Die AKP und die Buchmesse

Eren Gültekin

Einiges fiel auf der diesjährigen Buchmesse in Frankfurt auf. Die vermutlich größte Veränderung zum Vorjahr: Zwei Hallen weniger als zum Vorjahr. Dennoch zählt die Frankfurter Buchmesse mit 7000 Ausstellern zur größten Buchmesse der Welt.

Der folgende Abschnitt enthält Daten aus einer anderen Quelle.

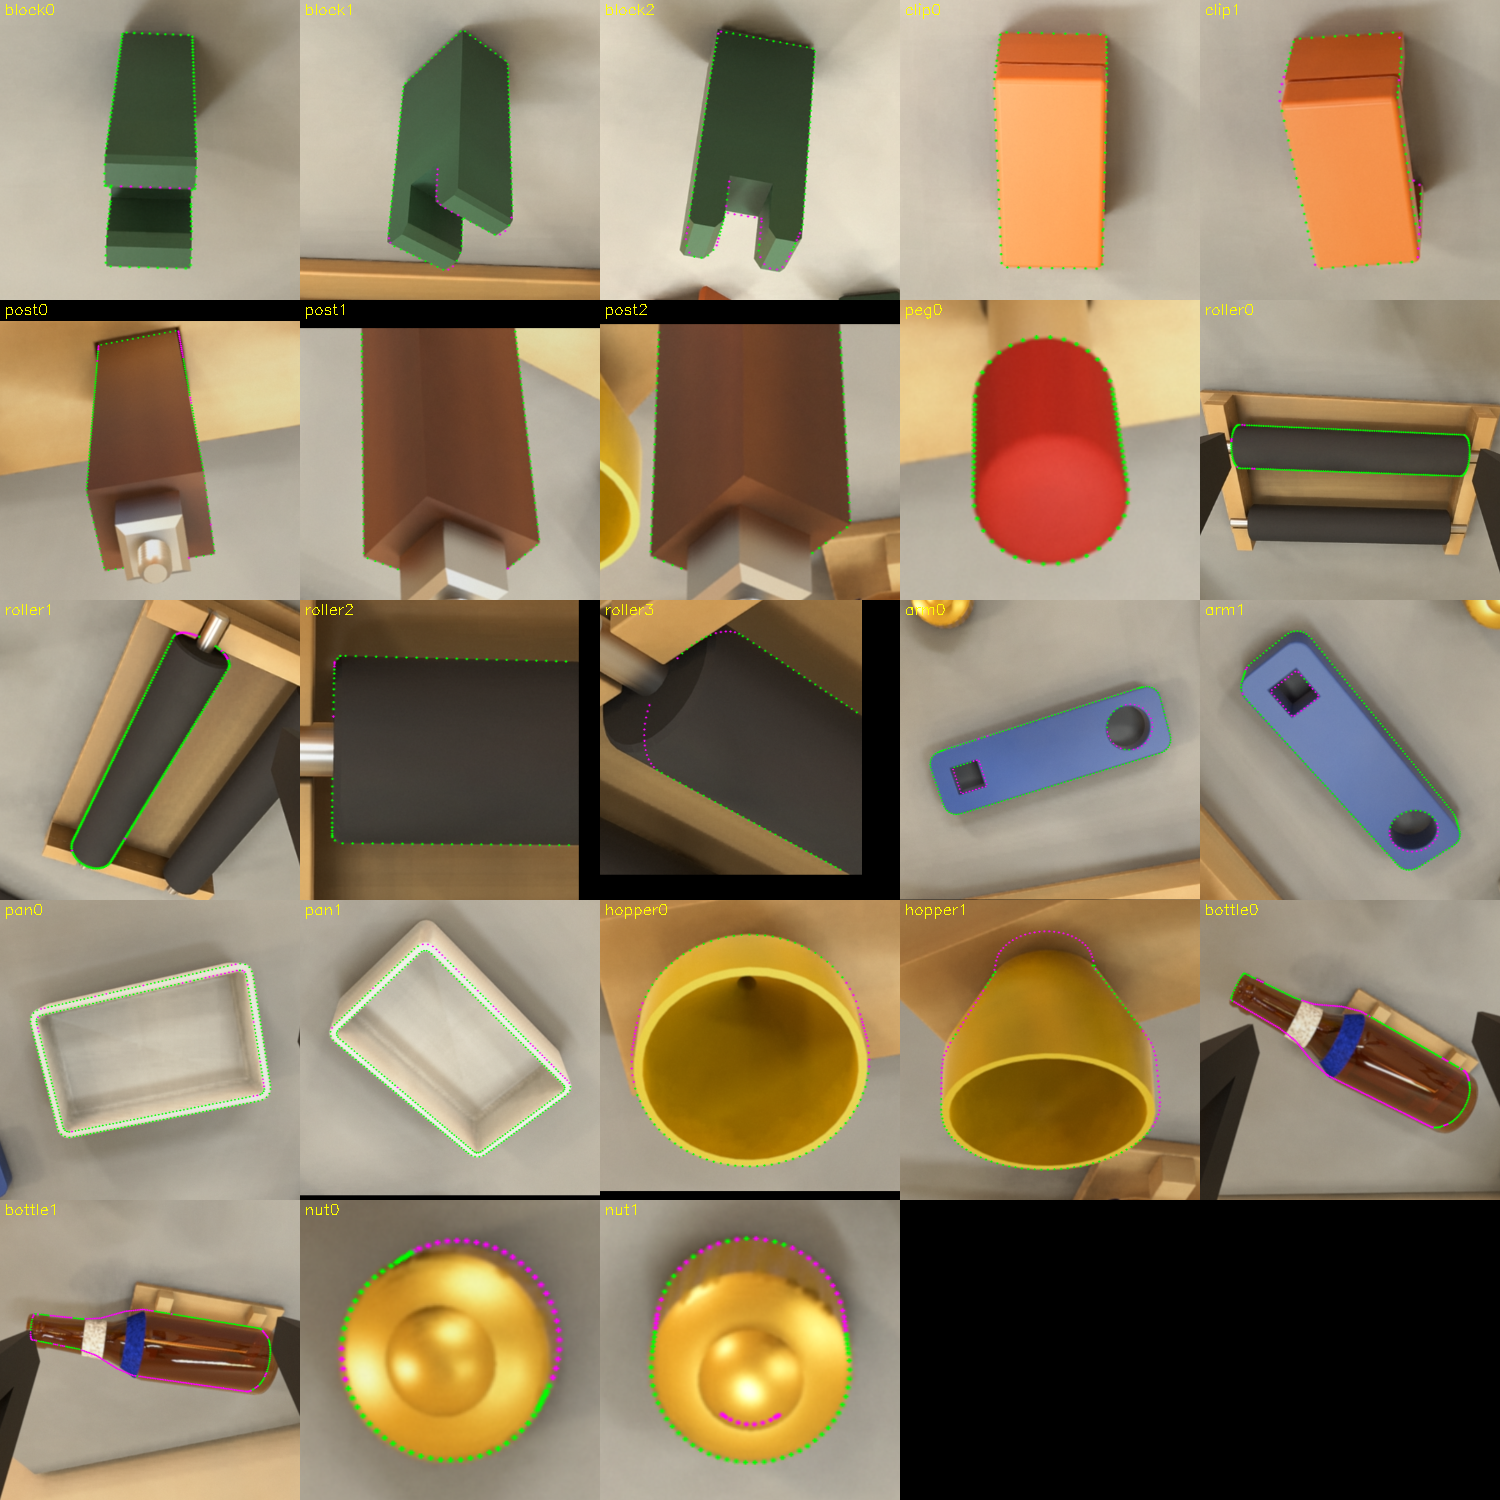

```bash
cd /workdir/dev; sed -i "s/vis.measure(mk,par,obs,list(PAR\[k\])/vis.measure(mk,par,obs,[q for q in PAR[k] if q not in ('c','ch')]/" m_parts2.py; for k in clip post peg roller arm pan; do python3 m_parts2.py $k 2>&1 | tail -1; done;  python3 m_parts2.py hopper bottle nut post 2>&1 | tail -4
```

Die zweite wichtige Veränderung: Die Repressionen in der Türkei gegenüber der Presse-und Meinungsfreiheit machten sich auch auf der Buchmesse bemerkbar. Lediglich 12 Verlage aus der Türkei nahmen an der Messe teil. Der Grund: Massive Unterdrückung und Repressionen, die gegenüber Kritikern und nichtregierungsnahen Medien geführt wird. 107 Journalisten befinden sich in Gefängnissen, etliche Verlage, Zeitungen und Fernsehsender wurden bereits geschlossen oder mit Geldstrafen mundtot gemacht. Dies führte dazu, dass sich viele Verlage und Medien nicht mehr trauen, Kritik auszuüben. Das veranlasste die Organisatoren der Buchmesse dazu, das Thema Presse- und Meinungsfreiheit in der Eröffnung zu thematisieren. So wurde die Grußbotschaft der türkischen Autorin Asli Erdogan, die seit mehr als 70 Tagen in Istanbul im Gefängnis sitzt, verlesen.

Proteste im Umfeld der Messe

Um auf die derzeitige Lage in der Türkei aufmerksam zu machen, rief die DIDF zu einem Protestmarsch vor und in der Messe auf. Mit Plakaten mit den Symbolen der kürzlich geschlossenen Fernsehsender und Bildern von inhaftierten Journalisten, Reportern und Autoren, die derzeit im Gefängnis oder in U-Haft sitzen, liefen Demonstranten durch die Büchermesse. Viele Messeteilnehmer zeigten großes Interesse an der Aktion und zeigten positive Reaktionen. Viele applaudierten, sprachen unterstützende Worte und machten Platz, damit die Protestierenden ihren Marsch ohne besondere Vorfälle zu Ende bringen konnten.

Auch war der Besuch der Journalisten Deniz Yücel, Türkeikorrespondent der Tageszeitung „Die Welt“ und Can Dündar, ehemaliger Chefredakteur der türkischen Zeitung „Cumhuriyet“, ein großes Thema, genauso die Buchvorstellung „Der Fall Erdogan – Wie uns Merkel an einen Autokraten verkauft“ der Linken-Abgeordneten Sevim Dagdelen.